DIFFERENT

  • By Christina Harper / Herald Writer
  • Monday, May 2, 2005 9:00pm
  • Life

To overhear Mary Hildesheim of Bothell give instructions to Tessa Gallagher-Wilson of Everett you would think that Tessa, 12, was taking dance lessons.

Elizabeth Armstrong / The Herald

Painting is a family affair for grandmother Lynn Gallagher (left), granddaughter Tessa Gallagher-Wilson and mother Marilyn Gallagher.

“You wiggle, wiggle, wiggle.” Hildesheim said. “Then when you get here, you turn and slide.”

The truth is that Tessa, her mother Marilyn Gallagher and grandmother Lynn Gallagher are learning to paint flowers and leaves during a One Stroke art class.

Hildesheim is one of about a dozen instructors in the Snohomish County area who instruct people in the growing trend of One Stroke painting.

The system is the brainchild of artist and designer Donna Dewberry, whose shows can be seen on PBS. The theory is that would-be artists learn to blend, highlight and shade using only one brush stroke at a time.

Students come to a class knowing little about painting and leave with a completed project such as a tray decorated with roses or pansies, or a wildflower birdhouse.

The classes are popular with individual students, and people also take the class as a group for birthday parties or give them as gifts for Mother’s Day, a change from the usual chocolates and flowers.

Lynn Gallagher, 53, and Marilyn Gallagher, 33, believe that taking the class is a good way for the three generations in their family to connect in a relaxing atmosphere. They mix paints, dip brushes while they listen to soft music.

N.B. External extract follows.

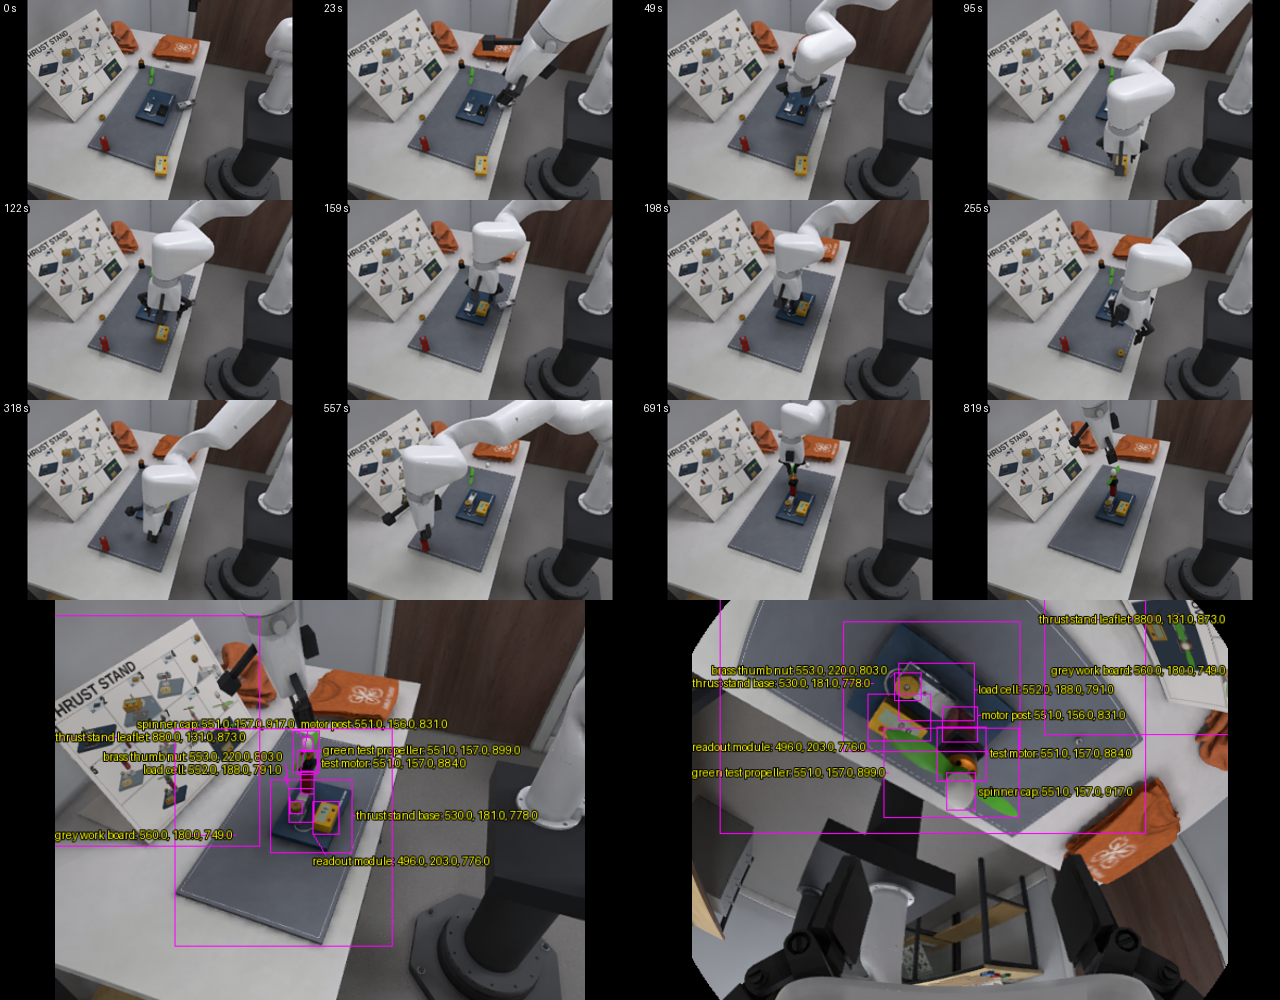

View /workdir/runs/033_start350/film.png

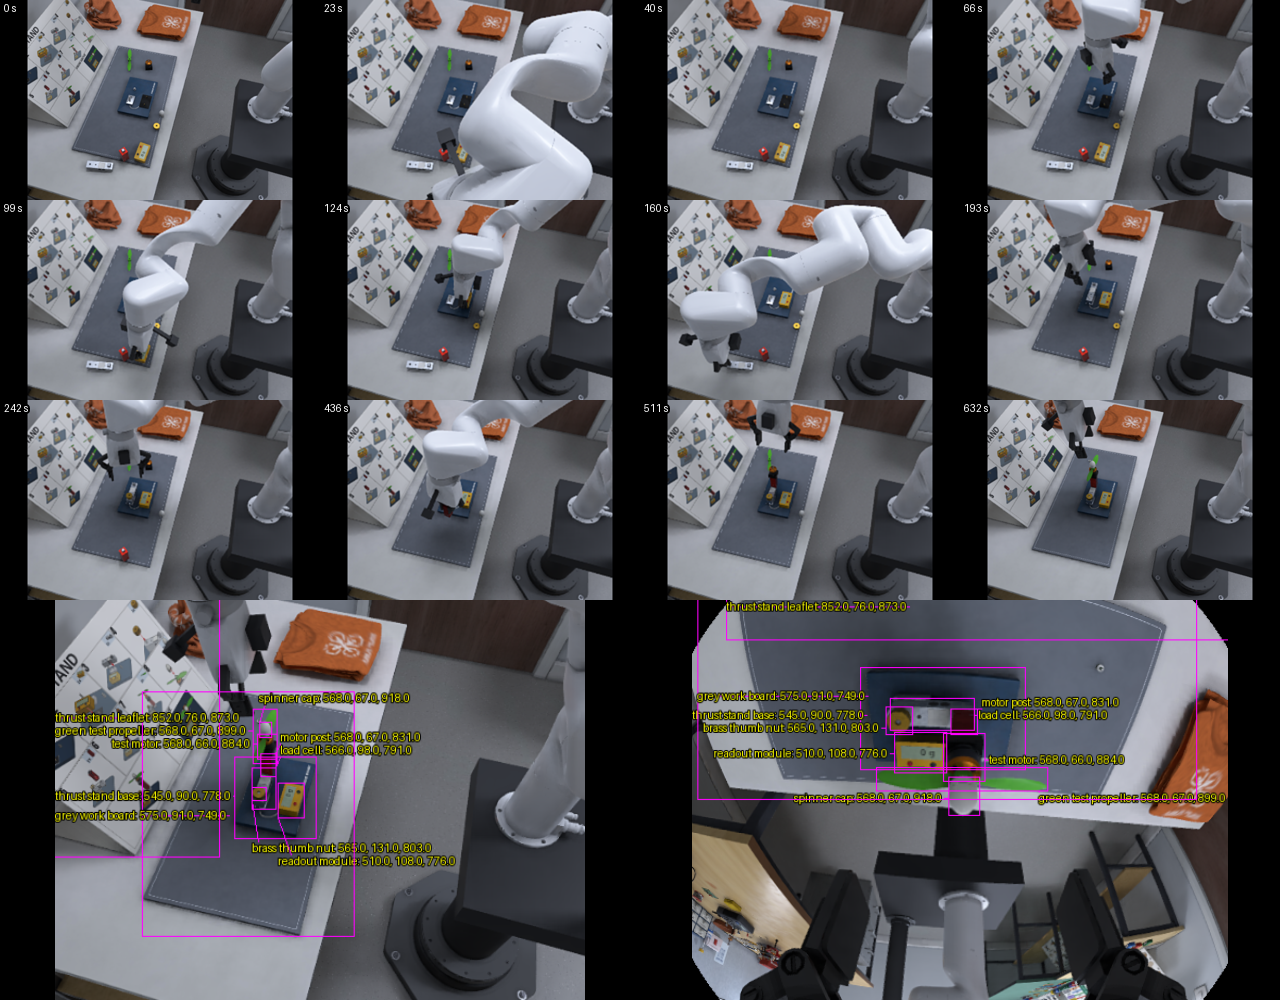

They wanted to do something as a family, Marilyn Gallagher said. She met Hildesheim at a bazaar last year and got the idea to take a One Stroke class.

Hildesheim shows her students how to put parchment paper on top of a leaf drawing to practice painting the strokes. Then they can paint the vibrant leaf on their project using the One Stroke method.

“Push, turn and lift,” Hildesheim said.

She reminds the three women how much paint to have on the brush and that they need to apply good pressure to their project.

They dip their brushes gently into the paint, each woman lost in her own pansy-filled world.

“How are you doing?” Hildesheim asked.

“I’m not sure,” said Tessa a seventh-grader at Explorer Middle School in Everett.

Tessa decided to use a vibrant blue color for her pansies.

“Do you want to tone it down?” Hildesheim said. “It’s a little wild there.”

Hildesheim said she learns a lot about colors from the kids who take One Stroke classes. She’s contemplating holding a session for 5-year-olds but will have to think of something simple, she said.

Finished projects can be kept or given as gifts. One couple came to Hildesheim’s class before their son got married. Each parent painted a tray. The father gave his to his son. The mother gave hers to her new daughter-in-law.

Those taking Hildesheim’s three-hour One Stroke class, pay one fee and get the brushes, paint and other materials when they arrive. They go home with a finished project.

“Boy, it’s got its rewards,” Hildesheim said. “I’ll tell you, it really does.”